The economic crisis in 2012 has long gone and the government has brought inflation under control while continuously improving infrastructure, he added.

The banking industry in Vietnam has become much healthier, thanks to prudent control by the State Bank of Vietnam, resulting in stable foreign exchange and low interest rates. Currency depreciation in the past (2008-11) was very high, from 6-8%, but since 2012 the rate has been stable at around 1% or even less. The Big Three credit rating agencies — Moody’s, Fitch and S&P — have a positive and stable outlook on the country.

The middle-class and affluent consumer (MAC) population will also explode in size between 2014 and 2020, from 12 million to 33 million, according to Mr Kriengkrai. Increasing purchasing power will lead to higher demand for high-quality goods including imports.

“The young local population will have a higher income and there will be an expansion of the middle class from 10% to 30%. Vietnam will experience more urbanisation and modern trade, more consumption and real estate development,” added Mr Tharabodee.

“This is the phenomenon of middle class consumption that will happen in Vietnam. Investment and consumption will skyrocket and exports will follow.”

Income per capita has already grown 3.5 times since 2004, doubling every three years from $607 in 2004 to $2,185, said Mr Tharabodee, citing data from the Asian Development Bank (ADB).

The consumer finance sector is also taking off, with outstanding credit of $25.5 billion in 2016, compared with $10.5 billion two years earlier, according to Stoxplus data.

Bilateral trade between Thailand and Vietnam, meanwhile, has grown enormously and will continue to expand, with further reinforcement by both governments.

“Vietnam is Thailand’s second-largest trading partner in Southeast Asia, while Thailand is Vietnam’s largest trading partner in the region,” said Tran Thi Thanh My, commercial counsellor with the Trade Office at the Embassy of Vietnam in Thailand. “Last year, bilateral trade reached $15.2 billion and is expected to reach $20 billion by 2020.”

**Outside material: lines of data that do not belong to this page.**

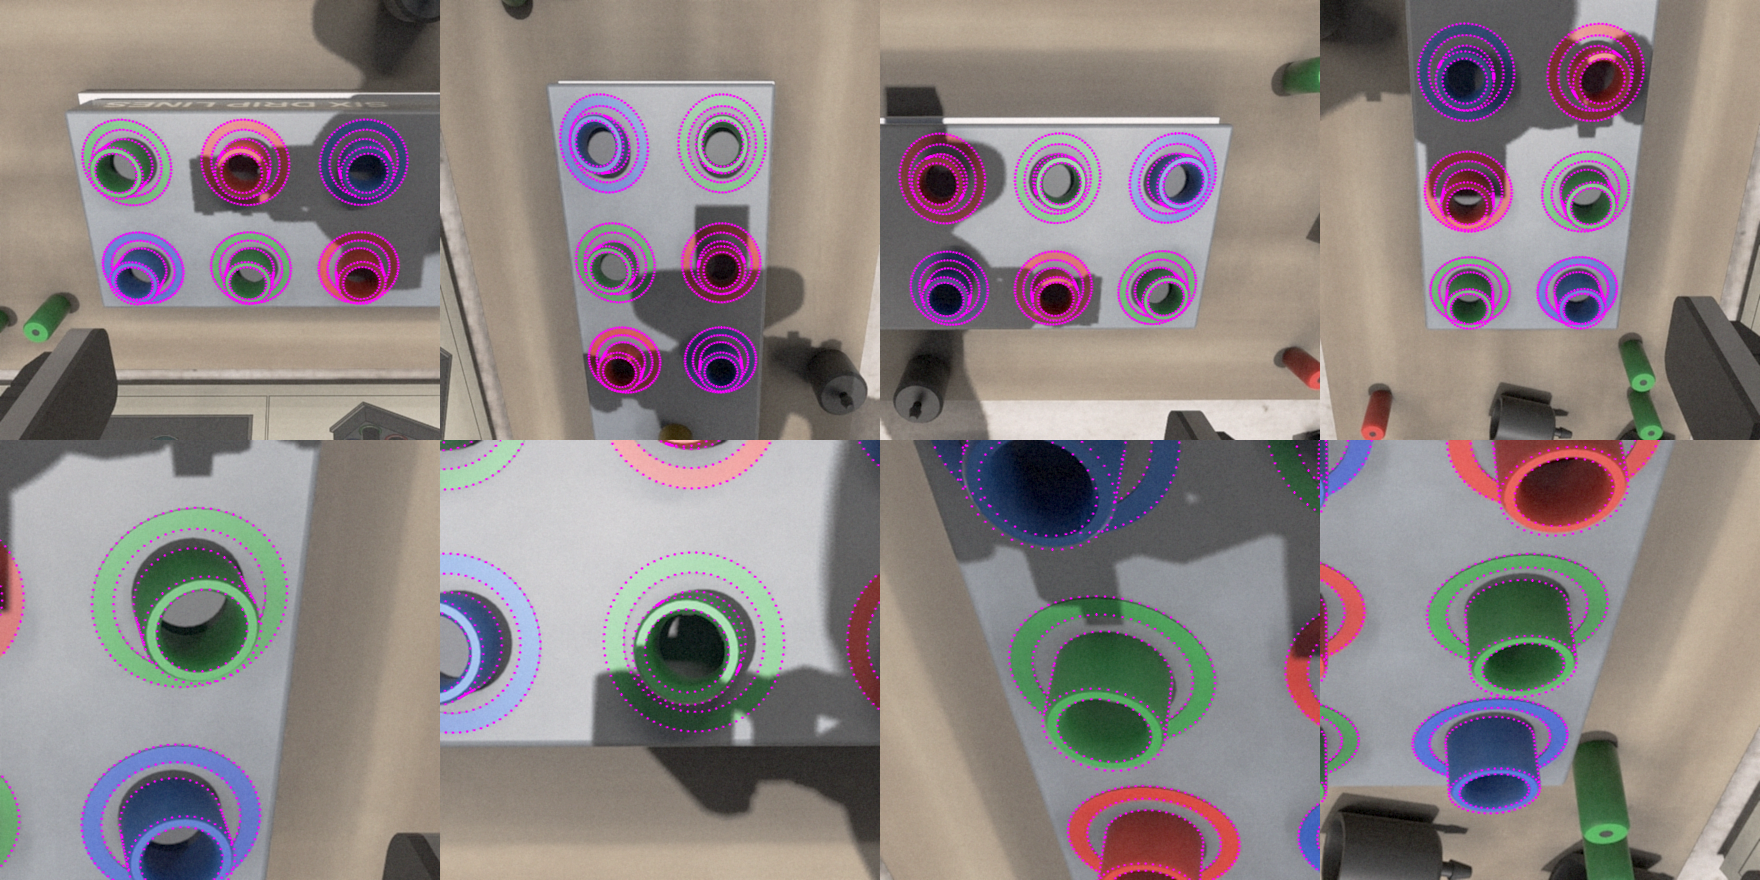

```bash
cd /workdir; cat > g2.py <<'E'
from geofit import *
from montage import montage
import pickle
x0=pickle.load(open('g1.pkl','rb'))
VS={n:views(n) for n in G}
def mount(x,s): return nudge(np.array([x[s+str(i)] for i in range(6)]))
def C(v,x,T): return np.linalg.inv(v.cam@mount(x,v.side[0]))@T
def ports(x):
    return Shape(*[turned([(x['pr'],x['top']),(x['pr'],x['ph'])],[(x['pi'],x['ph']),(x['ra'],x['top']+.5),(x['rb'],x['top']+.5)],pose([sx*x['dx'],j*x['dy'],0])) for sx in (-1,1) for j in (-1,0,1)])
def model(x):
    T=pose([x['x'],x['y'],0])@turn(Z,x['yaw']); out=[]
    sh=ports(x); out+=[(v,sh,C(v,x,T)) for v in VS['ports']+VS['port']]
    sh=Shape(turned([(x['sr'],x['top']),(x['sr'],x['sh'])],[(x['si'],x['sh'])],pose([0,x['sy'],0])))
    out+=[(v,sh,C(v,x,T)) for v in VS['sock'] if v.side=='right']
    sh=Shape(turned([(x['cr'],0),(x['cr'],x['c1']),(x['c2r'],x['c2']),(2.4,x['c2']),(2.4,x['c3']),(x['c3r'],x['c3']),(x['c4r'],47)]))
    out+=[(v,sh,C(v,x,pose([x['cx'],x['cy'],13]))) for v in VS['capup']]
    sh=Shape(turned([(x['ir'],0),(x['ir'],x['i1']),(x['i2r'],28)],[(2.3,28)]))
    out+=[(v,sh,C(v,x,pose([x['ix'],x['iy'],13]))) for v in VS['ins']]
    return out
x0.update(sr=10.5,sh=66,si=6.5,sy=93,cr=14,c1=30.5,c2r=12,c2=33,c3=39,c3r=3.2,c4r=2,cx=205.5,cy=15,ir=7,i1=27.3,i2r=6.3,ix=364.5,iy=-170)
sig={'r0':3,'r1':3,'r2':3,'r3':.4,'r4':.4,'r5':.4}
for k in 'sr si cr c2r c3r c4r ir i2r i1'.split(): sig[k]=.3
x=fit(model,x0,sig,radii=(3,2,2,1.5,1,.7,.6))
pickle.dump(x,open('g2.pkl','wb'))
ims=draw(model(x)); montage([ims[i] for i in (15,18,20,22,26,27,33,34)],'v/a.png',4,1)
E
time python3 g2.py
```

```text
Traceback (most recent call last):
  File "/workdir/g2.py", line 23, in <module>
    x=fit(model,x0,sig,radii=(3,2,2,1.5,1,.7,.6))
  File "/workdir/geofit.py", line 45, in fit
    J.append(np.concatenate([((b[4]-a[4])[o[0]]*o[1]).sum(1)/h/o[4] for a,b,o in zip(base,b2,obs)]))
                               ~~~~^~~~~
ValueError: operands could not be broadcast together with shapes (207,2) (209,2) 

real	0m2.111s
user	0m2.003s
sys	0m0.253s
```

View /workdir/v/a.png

The country also has attractive import and income tax incentives that apply to a variety of industries and projects, she added. Production costs and capital investment are also cheaper in Vietnam, making it a competitive production base with young, growing and educated workforce.

“The overall capital investment cost in Binh Duong compared to Thailand is about 1.5 times cheaper as the starting salaries for certain professions are much lower than in Thailand,” said Bunjong Chawalitruangrith, assistant vice-president of KSP Vietnam Co Ltd, a unit of Thailand’s Charoen Pokphand (CP) Group.

NO EASY BREAKTHROUGH

Despite the lure of a positive economic outlook, experts point out that entering the Vietnamese market takes time and dedication. Businesses must carefully study local regulations and culture in order to be successful.

“The execution is the most difficult part. It takes a lot of time and patience to learn and understand how to do business in Vietnam. Many businesses face losses in the first few years before being able to gain momentum,” said BBL’s Mr Tharabodee.

Among the key success factors, he said, is knowing and respecting local regulations and getting on the ground to thoroughly understand the Vietnamese culture.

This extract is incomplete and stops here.